Actually, it wasn’t nearly as false as McCarthy. Cysco Foods had to supply us with supplementary root vegetables, as those from the local provider ran out (due to their popularity I might add). But I couldn’t tell Mr. and Mrs. Hipster that. Their mouths were ajar and their eyes fixated on the list.
“Cysco Farm. They’re up north. Sound good? Great. I need to return this list to chef-” and with that, I darted to the kitchen, dropped the list in the order basket and quickly walked back into the bar. I had to change the subject quickly.
“So, where are you two from?” I asked, maniacally polishing wine glasses.
“From the Earth,” responded Mr. Hipster.
“Me too. Anywhere in particular?” I asked.
“[sigh] Originally, from Portland. But we’ve lived everywhere,” responded Mrs. Hipster.
“I see. What made you choose New Mexico?”
“Nothing,” said Mr. Hipster.
“It was chosen for us-” added Mrs. Hipster.
“Family?” I guessed.
“Scrabble,” answered Mr. Hipster.
“What? Like, the game Scrabble?” I questioned, completely bewildered.
“Yeah. Scrabble determines our destiny, or whatever,” said Mrs. Hipster.
I know her explanation was meant to clarify their answer, but it didn’t. How on Earth did a bar of square-inch wooden lettered tiles, determine their destiny? I have traditional Scrabble, travel Scrabble, Scrabulous on Facebook and a Scrabble application on my iPhone, and not a single version has ever determined my destiny. I was either missing out, or these two had their heads so far up their derrières, they could see out their own throats.
Attempting to phrase the question with as little skepticism as possible, I blurted, “How?”
“We get our bag of Scrabble tiles and grab a handful. Then we pull it out of the bag and see what it spells,” explained Mrs. Hipster.
“Yeah,” added Mr. Hipster.
“And those tiles spelled ‘New Mexico’?”
“No, they almost spelled Santa Fe. It was either Santa Fe or Seoul,” said Mrs. Hipster.

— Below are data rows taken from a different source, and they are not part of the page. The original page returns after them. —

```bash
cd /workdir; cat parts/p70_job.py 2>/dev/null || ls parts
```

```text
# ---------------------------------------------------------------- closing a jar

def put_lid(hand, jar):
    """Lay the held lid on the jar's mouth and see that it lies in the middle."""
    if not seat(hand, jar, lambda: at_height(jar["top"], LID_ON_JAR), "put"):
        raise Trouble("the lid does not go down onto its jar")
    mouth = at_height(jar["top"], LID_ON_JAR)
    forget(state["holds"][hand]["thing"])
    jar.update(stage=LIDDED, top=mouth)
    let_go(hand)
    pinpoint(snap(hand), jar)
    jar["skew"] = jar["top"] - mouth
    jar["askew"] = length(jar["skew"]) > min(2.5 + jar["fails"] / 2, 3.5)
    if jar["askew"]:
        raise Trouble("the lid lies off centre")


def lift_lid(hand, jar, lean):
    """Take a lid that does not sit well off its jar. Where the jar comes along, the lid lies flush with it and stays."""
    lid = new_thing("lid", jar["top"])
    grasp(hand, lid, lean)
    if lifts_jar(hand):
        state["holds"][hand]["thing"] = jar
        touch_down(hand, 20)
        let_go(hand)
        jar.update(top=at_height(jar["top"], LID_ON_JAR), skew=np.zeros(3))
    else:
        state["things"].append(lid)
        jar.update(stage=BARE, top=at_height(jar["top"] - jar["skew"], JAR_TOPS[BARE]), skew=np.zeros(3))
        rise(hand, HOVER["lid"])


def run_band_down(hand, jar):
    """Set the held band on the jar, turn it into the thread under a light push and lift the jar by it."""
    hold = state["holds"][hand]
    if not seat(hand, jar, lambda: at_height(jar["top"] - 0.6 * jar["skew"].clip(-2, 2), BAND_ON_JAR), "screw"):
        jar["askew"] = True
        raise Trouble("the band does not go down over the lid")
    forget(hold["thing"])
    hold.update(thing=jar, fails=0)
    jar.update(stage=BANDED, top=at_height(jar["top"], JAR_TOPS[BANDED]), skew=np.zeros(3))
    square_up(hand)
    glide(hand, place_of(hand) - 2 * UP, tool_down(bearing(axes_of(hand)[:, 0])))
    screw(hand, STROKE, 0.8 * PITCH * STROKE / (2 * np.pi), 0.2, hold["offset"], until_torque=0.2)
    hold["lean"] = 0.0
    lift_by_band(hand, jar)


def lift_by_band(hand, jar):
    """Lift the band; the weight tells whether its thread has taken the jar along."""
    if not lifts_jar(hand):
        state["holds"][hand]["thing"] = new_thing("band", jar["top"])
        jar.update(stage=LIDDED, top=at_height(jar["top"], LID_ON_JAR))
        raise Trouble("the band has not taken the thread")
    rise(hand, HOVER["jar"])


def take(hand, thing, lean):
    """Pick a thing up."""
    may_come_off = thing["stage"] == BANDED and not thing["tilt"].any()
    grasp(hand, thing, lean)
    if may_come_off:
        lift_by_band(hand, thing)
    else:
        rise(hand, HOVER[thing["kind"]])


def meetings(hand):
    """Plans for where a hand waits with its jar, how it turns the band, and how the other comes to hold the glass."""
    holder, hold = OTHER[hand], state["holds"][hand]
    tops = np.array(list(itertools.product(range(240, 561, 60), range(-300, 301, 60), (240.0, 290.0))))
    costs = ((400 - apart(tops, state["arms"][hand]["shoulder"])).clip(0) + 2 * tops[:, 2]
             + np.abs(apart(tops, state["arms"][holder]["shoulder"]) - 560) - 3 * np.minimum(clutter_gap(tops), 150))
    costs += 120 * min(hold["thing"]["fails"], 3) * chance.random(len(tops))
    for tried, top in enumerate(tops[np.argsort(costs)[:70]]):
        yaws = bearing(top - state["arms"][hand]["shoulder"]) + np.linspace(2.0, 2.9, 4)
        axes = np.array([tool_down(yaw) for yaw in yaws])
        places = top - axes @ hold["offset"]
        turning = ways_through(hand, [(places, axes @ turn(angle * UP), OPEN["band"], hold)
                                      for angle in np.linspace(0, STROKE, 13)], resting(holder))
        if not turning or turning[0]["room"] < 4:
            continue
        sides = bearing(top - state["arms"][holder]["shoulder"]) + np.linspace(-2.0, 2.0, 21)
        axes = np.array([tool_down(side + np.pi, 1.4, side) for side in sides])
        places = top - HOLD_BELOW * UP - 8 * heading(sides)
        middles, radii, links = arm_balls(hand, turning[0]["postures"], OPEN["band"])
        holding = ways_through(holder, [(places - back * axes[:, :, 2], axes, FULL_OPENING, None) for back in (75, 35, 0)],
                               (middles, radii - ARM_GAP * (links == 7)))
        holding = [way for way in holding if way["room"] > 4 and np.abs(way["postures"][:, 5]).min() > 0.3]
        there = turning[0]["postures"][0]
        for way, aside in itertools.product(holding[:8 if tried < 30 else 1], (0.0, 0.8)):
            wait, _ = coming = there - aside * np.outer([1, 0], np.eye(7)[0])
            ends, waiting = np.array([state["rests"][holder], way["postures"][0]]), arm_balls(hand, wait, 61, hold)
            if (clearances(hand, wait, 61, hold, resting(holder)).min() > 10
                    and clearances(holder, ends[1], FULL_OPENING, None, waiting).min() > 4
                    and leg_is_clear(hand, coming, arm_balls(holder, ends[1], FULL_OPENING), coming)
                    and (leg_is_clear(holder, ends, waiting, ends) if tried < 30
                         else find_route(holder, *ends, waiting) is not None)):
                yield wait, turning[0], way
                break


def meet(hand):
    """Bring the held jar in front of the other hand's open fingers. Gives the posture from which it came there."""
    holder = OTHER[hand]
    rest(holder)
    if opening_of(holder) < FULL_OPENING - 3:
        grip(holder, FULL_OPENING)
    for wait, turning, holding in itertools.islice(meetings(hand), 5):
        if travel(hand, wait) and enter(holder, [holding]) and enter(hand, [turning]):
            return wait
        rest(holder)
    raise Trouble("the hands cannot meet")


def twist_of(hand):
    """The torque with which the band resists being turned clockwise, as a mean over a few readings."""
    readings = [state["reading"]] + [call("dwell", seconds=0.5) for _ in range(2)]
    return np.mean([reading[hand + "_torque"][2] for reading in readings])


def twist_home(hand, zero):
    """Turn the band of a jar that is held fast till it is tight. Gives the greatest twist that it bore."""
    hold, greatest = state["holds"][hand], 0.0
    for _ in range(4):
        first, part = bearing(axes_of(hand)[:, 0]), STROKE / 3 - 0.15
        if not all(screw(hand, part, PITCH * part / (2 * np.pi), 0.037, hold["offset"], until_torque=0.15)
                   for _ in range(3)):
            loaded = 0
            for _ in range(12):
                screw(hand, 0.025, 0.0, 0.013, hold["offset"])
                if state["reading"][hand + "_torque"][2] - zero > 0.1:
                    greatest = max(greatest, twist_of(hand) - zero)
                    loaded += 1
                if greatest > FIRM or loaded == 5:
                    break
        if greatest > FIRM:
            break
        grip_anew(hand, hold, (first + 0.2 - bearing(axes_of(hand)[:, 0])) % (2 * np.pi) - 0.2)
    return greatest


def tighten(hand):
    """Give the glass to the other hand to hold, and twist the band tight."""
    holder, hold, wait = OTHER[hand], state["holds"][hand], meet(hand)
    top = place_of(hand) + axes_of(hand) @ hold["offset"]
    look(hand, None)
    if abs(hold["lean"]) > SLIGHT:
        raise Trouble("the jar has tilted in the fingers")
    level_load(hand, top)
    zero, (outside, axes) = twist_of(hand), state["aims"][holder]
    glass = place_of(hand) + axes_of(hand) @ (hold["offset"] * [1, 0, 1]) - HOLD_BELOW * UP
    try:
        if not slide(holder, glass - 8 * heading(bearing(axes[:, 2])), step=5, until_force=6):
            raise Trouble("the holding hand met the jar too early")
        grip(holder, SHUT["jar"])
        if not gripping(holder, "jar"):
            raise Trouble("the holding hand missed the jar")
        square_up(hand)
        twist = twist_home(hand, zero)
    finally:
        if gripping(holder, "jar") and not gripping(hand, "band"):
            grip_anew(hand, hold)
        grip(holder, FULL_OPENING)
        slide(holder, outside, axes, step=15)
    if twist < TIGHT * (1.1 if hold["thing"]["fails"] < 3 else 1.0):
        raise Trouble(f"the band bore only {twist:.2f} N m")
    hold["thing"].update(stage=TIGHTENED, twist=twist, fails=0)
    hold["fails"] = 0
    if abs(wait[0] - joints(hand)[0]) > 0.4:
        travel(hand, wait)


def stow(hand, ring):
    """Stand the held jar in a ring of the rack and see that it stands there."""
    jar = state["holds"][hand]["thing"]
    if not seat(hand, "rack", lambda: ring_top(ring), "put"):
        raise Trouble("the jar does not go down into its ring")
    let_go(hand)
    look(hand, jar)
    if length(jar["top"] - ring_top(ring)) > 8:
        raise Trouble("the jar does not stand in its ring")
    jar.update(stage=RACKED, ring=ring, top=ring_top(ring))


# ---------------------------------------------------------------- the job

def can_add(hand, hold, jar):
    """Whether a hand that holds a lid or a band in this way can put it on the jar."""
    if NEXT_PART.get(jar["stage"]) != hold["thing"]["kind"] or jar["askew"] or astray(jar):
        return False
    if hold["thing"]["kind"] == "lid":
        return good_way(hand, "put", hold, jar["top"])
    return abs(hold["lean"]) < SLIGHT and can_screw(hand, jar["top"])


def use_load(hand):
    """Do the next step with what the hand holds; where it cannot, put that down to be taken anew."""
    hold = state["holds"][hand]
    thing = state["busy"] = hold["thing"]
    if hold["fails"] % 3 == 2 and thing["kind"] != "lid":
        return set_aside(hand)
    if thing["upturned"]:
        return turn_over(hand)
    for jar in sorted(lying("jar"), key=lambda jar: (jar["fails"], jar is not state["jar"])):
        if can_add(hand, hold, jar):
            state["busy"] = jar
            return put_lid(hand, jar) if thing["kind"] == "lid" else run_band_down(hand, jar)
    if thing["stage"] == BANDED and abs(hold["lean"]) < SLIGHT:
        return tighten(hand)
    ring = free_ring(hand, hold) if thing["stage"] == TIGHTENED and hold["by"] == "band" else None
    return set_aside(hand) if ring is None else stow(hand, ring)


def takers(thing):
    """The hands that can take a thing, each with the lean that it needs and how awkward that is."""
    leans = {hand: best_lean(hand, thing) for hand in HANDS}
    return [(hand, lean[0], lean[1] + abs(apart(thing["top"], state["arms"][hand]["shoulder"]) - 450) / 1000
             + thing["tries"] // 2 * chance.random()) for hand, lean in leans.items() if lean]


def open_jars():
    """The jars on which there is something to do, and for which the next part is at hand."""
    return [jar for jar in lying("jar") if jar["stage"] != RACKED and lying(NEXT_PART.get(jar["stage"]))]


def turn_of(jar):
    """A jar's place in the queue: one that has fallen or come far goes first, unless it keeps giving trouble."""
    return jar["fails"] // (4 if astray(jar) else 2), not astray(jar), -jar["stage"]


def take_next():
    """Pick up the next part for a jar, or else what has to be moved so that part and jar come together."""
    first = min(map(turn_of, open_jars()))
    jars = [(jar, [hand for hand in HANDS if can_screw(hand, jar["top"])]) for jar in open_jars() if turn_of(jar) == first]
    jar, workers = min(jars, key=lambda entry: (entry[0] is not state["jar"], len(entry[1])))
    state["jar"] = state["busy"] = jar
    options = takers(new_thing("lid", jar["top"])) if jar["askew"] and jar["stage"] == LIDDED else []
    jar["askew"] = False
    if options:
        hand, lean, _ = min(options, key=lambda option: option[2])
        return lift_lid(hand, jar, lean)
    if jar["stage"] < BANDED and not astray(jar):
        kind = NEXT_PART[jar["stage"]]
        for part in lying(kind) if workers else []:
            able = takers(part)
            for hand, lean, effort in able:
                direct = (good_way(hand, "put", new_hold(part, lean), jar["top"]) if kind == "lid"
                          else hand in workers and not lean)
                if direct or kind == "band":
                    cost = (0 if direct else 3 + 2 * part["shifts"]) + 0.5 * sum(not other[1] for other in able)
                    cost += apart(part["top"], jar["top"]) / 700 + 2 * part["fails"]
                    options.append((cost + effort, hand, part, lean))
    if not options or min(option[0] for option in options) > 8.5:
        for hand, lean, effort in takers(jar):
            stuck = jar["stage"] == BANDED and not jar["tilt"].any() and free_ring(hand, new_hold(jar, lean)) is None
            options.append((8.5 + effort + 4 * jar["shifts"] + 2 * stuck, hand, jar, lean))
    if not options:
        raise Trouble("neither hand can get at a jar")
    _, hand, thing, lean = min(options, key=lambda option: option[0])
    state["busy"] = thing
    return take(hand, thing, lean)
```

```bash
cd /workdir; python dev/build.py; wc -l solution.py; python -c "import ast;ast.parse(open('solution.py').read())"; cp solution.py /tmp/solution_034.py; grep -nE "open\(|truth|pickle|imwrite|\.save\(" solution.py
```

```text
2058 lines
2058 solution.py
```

“We went with Santa Fe,” added Mr. Hipster.
“I can see that. Well, luckily you weren’t actually playing as proper nouns aren’t allowed!” I joked.
My joke was wasted.
“So you really drew Scrabble tiles and ended up here, huh?”
“Yeah, via Portland-” confirmed Mr. Hipster.
“Destiny,” remarked Mrs. Hipster, amorously gazing at Mr. Hipster.
Readers, the hipsters are here.
I’d also like to blame Portland, Oregon.